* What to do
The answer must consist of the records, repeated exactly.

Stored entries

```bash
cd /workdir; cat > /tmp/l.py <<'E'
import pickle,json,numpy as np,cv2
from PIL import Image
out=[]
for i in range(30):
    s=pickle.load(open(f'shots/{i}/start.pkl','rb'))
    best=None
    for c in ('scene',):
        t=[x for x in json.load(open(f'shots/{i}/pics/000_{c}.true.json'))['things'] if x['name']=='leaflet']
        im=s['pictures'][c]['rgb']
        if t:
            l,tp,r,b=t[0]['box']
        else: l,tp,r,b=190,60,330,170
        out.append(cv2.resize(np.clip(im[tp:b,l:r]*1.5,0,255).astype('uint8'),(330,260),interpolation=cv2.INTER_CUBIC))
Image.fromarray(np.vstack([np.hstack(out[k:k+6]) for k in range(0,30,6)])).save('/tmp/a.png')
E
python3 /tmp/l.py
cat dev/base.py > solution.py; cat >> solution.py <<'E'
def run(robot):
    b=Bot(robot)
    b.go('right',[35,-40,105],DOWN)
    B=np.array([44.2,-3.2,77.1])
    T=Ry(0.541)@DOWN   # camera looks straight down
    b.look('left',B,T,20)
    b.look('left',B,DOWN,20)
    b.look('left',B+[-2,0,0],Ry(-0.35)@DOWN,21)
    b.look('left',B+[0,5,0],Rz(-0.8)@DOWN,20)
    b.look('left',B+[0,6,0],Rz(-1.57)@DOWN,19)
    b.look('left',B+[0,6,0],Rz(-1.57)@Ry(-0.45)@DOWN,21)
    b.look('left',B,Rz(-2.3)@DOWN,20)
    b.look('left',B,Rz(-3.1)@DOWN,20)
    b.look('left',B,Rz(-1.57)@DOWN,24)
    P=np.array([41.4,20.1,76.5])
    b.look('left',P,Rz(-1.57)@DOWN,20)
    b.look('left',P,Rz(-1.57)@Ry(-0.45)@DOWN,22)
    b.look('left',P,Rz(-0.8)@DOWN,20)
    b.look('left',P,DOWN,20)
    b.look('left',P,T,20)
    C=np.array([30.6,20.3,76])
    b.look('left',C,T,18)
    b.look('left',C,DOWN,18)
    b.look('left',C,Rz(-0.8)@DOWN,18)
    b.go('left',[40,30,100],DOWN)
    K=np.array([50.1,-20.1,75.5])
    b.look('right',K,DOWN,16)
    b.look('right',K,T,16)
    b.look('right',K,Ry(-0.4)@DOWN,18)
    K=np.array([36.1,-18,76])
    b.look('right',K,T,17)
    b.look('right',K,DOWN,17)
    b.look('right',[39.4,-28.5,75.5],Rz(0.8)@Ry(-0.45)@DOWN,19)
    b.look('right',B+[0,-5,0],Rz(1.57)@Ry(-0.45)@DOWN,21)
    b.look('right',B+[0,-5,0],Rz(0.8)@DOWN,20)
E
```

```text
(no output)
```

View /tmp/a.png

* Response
```bash
cd /workdir; cat > /tmp/l.py <<'E'
import pickle,json,numpy as np,cv2
from PIL import Image
out=[]
for i in range(30):
    s=pickle.load(open(f'shots/{i}/start.pkl','rb'))
    best=None
    for c in ('scene',):
        t=[x for x in json.load(open(f'shots/{i}/pics/000_{c}.true.json'))['things'] if x['name']=='leaflet']
        im=s['pictures'][c]['rgb']
        if t:
            l,tp,r,b=t[0]['box']
        else: l,tp,r,b=190,60,330,170
        out.append(cv2.resize(np.clip(im[tp:b,l:r]*1.5,0,255).astype('uint8'),(330,260),interpolation=cv2.INTER_CUBIC))
Image.fromarray(np.vstack([np.hstack(out[k:k+6]) for k in range(0,30,6)])).save('/tmp/a.png')
E
python3 /tmp/l.py
cat dev/base.py > solution.py; cat >> solution.py <<'E'
def run(robot):
    b=Bot(robot)
    b.go('right',[35,-40,105],DOWN)
    B=np.array([44.2,-3.2,77.1])
    T=Ry(0.541)@DOWN   # camera looks straight down
    b.look('left',B,T,20)
    b.look('left',B,DOWN,20)
    b.look('left',B+[-2,0,0],Ry(-0.35)@DOWN,21)
    b.look('left',B+[0,5,0],Rz(-0.8)@DOWN,20)
    b.look('left',B+[0,6,0],Rz(-1.57)@DOWN,19)
    b.look('left',B+[0,6,0],Rz(-1.57)@Ry(-0.45)@DOWN,21)
    b.look('left',B,Rz(-2.3)@DOWN,20)
    b.look('left',B,Rz(-3.1)@DOWN,20)
    b.look('left',B,Rz(-1.57)@DOWN,24)
    P=np.array([41.4,20.1,76.5])
    b.look('left',P,Rz(-1.57)@DOWN,20)
    b.look('left',P,Rz(-1.57)@Ry(-0.45)@DOWN,22)
    b.look('left',P,Rz(-0.8)@DOWN,20)
    b.look('left',P,DOWN,20)
    b.look('left',P,T,20)
    C=np.array([30.6,20.3,76])
    b.look('left',C,T,18)
    b.look('left',C,DOWN,18)
    b.look('left',C,Rz(-0.8)@DOWN,18)
    b.go('left',[40,30,100],DOWN)
    K=np.array([50.1,-20.1,75.5])
    b.look('right',K,DOWN,16)
    b.look('right',K,T,16)
    b.look('right',K,Ry(-0.4)@DOWN,18)
    K=np.array([36.1,-18,76])
    b.look('right',K,T,17)
    b.look('right',K,DOWN,17)
    b.look('right',[39.4,-28.5,75.5],Rz(0.8)@Ry(-0.45)@DOWN,19)
    b.look('right',B+[0,-5,0],Rz(1.57)@Ry(-0.45)@DOWN,21)
    b.look('right',B+[0,-5,0],Rz(0.8)@DOWN,20)
E
```

```text
(no output)
```

View /tmp/a.png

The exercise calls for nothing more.